Taxpayers claiming the subtraction modifications are excluded from receiving a credit for taxes paid to other states on the excluded income. Depending on the state, the flowthrough income could be subject to tax by the individual's resident home state. In addition, a series of addition modifications was enacted that prevented individuals from claiming losses or deductions associated with these categories of income.3

Schedule C Net Profits

A subtraction from federal taxable income is available for the net profit of a business as determined under the federal Internal Revenue Code (IRC) and reported from Schedule C and on line 12 of the taxpayer's Form 1040, U.S. Individual Income Tax Return.4 Income not properly reported in accordance with federal income tax law and instructions on Schedule C and line 12 of Form 1040 is outside the scope of the subtraction modification language in the Kansas statute.5 Under federal law, Schedule C is available only to sole proprietors, to single member LLCs not treated as separate entities for federal income tax purposes, and to individuals considered statutory employees for federal income tax purposes.6 Statutory employees receive a Form W-2 with the "statutory employee" designation box checked on the form. Because they are not allowed to use Schedule C, employees who receive wages reported on federal Form W-2 (other than statutory employees) will not qualify for the business income exemption.7

Schedule E Net Income

A second subtraction is provided for the net income from rental real estate, royalties, partnerships, S corporations, estates, trusts, residual interest in real estate mortgage investment conduits (REMICs), and net farm rental as determined under the federal IRC and reported from Schedule E and on line 17 of the taxpayer's Form 1040.8 In order to qualify for this subtraction modification, the income must be allocated to an individual as pass-through income from a partnership, S corporation, or conduit income from an estate or trust. Similar to the first subtraction modification, income not properly reported in accordance with federal income tax law and instructions on Schedule E and on line 17 of Form 1040 is outside the scope of the subtraction modification language of the Kansas statute.9

Schedule F Net Farm Profit

Finally, a third subtraction is provided for the net farm profit as determined under the IRC and reported from Schedule F and on line 18 of the taxpayer's Form 1040.10 Again, income not properly reported in accordance with federal income tax law and instructions on Schedule F and on line 18 of Form 1040 is outside the scope of the subtraction modification language of the Kansas statute.11

Elimination of Nonresident Withholding by Flow-Through Entities

Effective July 1, 2014, the recently enacted legislation addressed the effect of the second subtraction modification with respect to individual owners of pass-through entities by repealing nonresident withholding requirements for S corporations, partnerships and LLCs.
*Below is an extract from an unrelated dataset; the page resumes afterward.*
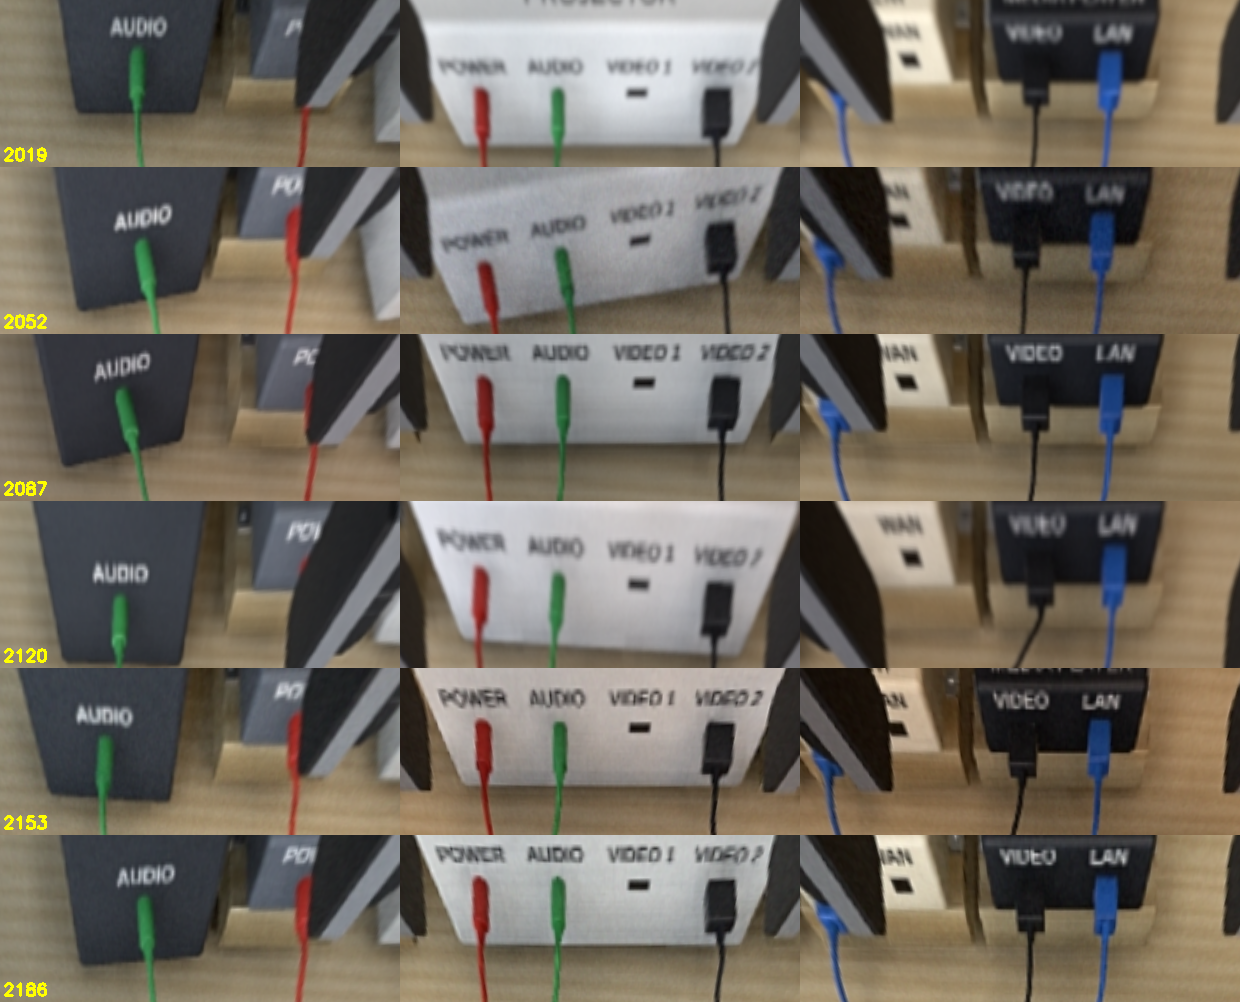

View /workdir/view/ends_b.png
Specifically, these flow-through entities were previously required to deduct and withhold tax from a nonresident's share of the flow-through entity's Kansas taxable income, whether distributed or undistributed, and pay the withheld amount to the Kansas Department of Revenue.12

Commentary

In 2012, as part of what was thought to be a long-term strategy to reduce the overall personal income tax burden, Kansas enacted the above subtraction modifications, while reducing personal income tax rates, modifying the tax bracket system and increasing the standard deductions for individuals.13 While some of these changes were amended and scaled back in 2013,14 the repeal of the nonresident withholding requirements in 2014 may create some refund opportunities. If any income tax was withheld from a nonresident shareholder, partner or member of a flow-through entity during the 2014 tax year, the nonresident shareholder, partner or member can file a 2014 income tax return and claim a refund.

Some questions have arisen concerning application of the statute providing the exemption for non-wage business income, including whether such exemption impacts nonresidents any differently than Kansas residents, and whether a nonresident S corporation shareholder's Kansas business income is exempt from Kansas income tax. Based on the statute, the new law is intended to treat residents and nonresidents equally. Therefore, income that is exempt for a Kansas resident should also be exempt for a non-Kansas resident.

As for whether the nonresident needs to file a Kansas tax return if such income is the only source of Kansas income, the Kansas Department of Revenue has not issued any ruling or policy statement on this issue. Accordingly, a nonresident receiving income from Kansas sources must still file a Kansas income tax return regardless of whether tax will be due.15

Footnotes

1 S.B. 265, Laws 2014, repealing KAN. STAT. ANN. § 79-32,100e. This legislation was effective July, 1, 2014. However, in most cases, it became effective immediately upon the governor's signature on April 17, 2014 because withholding would not be reported until the end of the year.

2 Ch. 135 (H.B. 2117), Laws 2012, enacting KAN. STAT. ANN. § 79-32,117(c)(xx).

3 KAN. STAT. ANN. § 79-32,117(b)(xix).

4 KAN. STAT. ANN. § 79-32,117(c)(xx).

5 Notice 12-11, Kansas Department of Revenue; Revenue Ruling 19-2012-02, Kansas Department of Revenue, Aug. 30, 2012. 6 Instructions, Schedule C (Form 1040). Statutory employees include full-time life insurance agents, certain agent or commission drivers and traveling sales persons, and certain people working from home.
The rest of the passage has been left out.